Mit Hilfe der Tandem-Massenspektrometrie können diese Modifikationen weiter auf bestimmte Aminosäuren auf einem Protein lokalisiert werden. Die in diesem extrahierten Ionenchromatogramm beobachtete Verschiebung übersetzt sich auf die Veränderung der Hydrophobizität, die durch das oxidierte Methionin im modifizierten Peptid verursacht wird. Der Vergleich von in-Zell-labeliertem Aktin durch In-vitro-Fußabdruck zeigt ähnliche Oxidationsraten, was darauf hindeutet, dass Actin eine ähnliche Lösemittel-Zugänglichkeit sowohl für in-Zell- als auch für In-vitro-Studien hat.

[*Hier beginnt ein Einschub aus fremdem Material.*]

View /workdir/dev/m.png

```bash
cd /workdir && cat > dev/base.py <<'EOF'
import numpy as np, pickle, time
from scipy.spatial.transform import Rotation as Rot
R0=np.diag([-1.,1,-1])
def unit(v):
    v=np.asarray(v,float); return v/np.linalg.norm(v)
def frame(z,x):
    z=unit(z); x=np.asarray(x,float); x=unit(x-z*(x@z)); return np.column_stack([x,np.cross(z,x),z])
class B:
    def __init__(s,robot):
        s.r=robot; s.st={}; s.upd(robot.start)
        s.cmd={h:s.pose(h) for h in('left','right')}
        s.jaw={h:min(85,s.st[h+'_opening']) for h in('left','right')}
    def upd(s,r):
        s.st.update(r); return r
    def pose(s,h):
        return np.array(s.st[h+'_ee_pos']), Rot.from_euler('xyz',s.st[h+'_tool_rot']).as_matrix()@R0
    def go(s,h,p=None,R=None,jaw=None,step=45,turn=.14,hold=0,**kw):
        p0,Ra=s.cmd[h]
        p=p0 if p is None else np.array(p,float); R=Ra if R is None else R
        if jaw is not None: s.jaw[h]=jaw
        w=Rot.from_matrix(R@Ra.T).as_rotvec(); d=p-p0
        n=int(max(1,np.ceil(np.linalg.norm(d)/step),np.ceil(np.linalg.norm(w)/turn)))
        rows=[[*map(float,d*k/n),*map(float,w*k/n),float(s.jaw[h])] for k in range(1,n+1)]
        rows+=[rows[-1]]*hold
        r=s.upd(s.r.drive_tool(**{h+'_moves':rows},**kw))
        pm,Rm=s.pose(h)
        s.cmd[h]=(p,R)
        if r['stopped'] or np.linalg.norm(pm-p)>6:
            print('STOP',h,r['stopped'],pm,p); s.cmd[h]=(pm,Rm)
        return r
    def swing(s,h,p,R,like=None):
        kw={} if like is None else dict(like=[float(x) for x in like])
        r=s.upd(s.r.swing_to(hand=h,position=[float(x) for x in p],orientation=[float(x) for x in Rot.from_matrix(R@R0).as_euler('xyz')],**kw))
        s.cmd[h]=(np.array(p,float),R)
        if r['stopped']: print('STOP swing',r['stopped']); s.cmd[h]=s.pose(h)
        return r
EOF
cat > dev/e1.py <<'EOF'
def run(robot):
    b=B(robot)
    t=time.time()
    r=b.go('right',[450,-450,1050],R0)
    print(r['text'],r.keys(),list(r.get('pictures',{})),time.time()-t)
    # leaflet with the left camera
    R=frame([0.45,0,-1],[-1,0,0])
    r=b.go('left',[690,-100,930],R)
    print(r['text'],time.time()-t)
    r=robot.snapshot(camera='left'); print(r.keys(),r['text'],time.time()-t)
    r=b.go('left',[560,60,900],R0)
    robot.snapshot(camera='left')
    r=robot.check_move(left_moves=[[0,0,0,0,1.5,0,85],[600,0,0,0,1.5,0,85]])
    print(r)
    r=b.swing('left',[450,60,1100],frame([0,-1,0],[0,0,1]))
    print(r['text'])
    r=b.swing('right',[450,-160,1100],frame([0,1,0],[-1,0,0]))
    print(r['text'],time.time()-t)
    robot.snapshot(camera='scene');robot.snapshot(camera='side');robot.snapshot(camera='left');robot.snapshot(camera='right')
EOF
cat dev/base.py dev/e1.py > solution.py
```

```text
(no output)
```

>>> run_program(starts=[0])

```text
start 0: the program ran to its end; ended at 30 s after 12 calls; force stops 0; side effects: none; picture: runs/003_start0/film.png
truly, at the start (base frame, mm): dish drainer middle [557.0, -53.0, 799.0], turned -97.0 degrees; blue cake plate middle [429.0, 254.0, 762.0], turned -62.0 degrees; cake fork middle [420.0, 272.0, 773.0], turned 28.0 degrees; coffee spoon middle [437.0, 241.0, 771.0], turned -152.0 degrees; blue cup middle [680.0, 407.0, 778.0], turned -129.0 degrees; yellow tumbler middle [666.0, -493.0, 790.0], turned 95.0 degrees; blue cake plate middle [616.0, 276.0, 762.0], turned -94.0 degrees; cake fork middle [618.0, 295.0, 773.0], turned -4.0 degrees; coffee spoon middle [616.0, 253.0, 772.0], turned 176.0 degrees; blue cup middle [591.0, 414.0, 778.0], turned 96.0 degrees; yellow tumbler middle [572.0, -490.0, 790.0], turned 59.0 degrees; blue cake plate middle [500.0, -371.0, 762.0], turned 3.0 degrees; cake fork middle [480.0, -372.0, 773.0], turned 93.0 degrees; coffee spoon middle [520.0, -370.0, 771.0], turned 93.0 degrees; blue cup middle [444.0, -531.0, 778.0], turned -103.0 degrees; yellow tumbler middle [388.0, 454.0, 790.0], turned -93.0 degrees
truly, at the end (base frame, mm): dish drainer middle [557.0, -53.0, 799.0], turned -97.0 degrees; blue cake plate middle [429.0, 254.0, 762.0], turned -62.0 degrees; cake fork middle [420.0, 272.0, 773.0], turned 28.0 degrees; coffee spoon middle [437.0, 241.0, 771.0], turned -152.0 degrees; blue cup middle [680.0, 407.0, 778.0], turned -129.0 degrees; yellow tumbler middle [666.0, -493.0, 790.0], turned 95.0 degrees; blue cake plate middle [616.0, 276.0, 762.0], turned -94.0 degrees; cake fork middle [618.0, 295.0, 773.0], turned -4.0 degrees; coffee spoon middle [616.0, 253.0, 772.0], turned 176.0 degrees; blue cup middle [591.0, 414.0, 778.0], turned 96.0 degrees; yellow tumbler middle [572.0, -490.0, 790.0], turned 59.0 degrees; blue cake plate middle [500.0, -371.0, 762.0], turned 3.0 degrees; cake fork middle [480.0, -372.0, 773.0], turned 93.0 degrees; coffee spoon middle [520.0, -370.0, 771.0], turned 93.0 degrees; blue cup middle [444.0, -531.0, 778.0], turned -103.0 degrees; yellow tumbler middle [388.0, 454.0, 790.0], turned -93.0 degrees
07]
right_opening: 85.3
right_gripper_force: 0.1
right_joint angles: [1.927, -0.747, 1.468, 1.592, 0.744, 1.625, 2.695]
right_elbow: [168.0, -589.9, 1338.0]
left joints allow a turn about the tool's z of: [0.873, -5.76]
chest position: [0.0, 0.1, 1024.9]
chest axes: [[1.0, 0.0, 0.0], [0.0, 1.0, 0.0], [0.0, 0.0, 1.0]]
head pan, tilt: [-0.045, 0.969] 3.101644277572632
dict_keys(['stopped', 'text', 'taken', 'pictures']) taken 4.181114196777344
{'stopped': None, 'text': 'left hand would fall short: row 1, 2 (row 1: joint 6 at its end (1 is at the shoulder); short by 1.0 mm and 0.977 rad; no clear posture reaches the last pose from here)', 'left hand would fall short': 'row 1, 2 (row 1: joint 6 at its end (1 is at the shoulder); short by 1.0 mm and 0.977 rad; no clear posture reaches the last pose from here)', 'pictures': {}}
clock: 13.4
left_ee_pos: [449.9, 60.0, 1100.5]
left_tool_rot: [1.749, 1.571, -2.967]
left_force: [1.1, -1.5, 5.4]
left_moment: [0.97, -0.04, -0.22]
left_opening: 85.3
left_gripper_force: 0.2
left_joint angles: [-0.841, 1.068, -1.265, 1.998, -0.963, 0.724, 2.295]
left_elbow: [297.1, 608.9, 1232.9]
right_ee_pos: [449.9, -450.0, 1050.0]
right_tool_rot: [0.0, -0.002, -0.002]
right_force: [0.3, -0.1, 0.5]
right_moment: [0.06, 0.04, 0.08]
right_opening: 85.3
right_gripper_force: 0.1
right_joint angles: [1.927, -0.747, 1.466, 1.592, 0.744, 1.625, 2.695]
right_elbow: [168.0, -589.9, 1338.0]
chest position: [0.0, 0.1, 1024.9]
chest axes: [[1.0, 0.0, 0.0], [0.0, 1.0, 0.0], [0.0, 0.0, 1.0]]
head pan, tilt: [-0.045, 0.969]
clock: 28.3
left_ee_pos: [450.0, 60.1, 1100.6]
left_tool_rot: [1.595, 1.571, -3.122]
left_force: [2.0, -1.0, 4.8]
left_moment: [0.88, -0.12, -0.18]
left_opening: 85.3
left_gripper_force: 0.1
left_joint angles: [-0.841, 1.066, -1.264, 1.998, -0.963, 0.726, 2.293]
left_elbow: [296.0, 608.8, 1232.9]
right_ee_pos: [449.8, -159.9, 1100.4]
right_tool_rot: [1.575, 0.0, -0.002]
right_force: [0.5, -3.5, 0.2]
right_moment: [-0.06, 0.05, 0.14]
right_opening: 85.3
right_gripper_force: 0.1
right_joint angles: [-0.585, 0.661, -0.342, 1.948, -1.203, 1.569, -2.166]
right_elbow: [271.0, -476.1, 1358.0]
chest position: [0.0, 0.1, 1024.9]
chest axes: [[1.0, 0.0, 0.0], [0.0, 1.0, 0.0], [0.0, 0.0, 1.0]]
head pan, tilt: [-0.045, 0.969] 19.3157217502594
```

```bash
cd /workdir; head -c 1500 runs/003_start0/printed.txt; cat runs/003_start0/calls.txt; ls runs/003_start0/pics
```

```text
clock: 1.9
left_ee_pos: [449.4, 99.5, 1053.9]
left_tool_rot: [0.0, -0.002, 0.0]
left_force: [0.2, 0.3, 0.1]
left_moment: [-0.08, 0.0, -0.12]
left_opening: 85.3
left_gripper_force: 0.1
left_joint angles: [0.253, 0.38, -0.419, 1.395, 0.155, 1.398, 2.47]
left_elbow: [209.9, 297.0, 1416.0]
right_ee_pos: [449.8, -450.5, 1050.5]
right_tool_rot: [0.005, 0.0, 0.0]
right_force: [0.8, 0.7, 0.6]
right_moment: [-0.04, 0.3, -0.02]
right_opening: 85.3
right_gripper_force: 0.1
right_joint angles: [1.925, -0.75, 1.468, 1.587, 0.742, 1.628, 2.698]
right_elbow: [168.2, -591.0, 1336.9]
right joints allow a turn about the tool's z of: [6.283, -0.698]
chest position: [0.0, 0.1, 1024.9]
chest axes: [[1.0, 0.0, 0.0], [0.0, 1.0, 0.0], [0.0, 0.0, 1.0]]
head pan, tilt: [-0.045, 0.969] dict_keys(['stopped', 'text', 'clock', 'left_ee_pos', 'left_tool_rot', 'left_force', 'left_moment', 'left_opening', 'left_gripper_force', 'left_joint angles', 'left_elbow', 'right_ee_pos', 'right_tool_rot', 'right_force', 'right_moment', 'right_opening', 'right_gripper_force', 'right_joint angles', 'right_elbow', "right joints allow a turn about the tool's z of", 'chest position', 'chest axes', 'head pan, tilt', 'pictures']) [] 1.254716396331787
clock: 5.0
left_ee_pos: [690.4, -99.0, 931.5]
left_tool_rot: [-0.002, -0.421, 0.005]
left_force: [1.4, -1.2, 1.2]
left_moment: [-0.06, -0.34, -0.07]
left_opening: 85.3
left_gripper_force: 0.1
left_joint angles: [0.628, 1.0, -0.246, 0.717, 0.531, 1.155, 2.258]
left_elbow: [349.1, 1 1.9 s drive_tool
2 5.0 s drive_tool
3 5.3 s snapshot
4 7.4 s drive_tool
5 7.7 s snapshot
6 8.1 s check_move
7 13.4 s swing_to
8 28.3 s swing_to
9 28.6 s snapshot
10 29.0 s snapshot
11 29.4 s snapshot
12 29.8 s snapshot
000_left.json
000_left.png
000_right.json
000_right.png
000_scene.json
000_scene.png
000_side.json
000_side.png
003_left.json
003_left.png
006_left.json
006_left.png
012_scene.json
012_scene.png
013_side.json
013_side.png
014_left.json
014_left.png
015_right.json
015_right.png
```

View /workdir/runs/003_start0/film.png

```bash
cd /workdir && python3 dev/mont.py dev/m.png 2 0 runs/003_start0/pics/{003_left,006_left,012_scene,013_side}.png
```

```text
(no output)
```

Darüber hinaus zeigt der Vergleich des Ausmaßes der schnellen photochemischen Oxidation des Proteins von Interesse Änderungen an der Lösemittel zugänglich, die markierten Rückstände aus zwei Aktin-Kristallstrukturen berechnet zeigt, dass in-Zell schnelle photochemische Oxidation des Proteins von Interesse effizient die Lösungsmittel zugänglich des monomeren Proteins untersucht. Es gibt mehrere zusätzliche Schritte, die man ergreifen kann, um die Erkennung der niedrigeren reichlich vorhandenen FPOP-Modifikationen zu erhöhen, einschließlich 2D-Chromatographie, subzelluläre Fraktionierung und Proteomik-Multiplex-Techniken. Mit der Verwendung von in-Zell-FPOP können wir jetzt proteomyostrukturelle Biologie durchführen, um Proteinstrukturen besser mit der zellulären Funktion zu verbinden.
Aufgrund der 248 Nanometer Wellenlänge, die für FPOP erforderlich ist, sollten Sie immer eine UV-Schutzbrille und die richtige Kleidung tragen, um unbeabsichtigte Exposition gegenüber reflektierter oder gestreuter Strahlung zu vermeiden.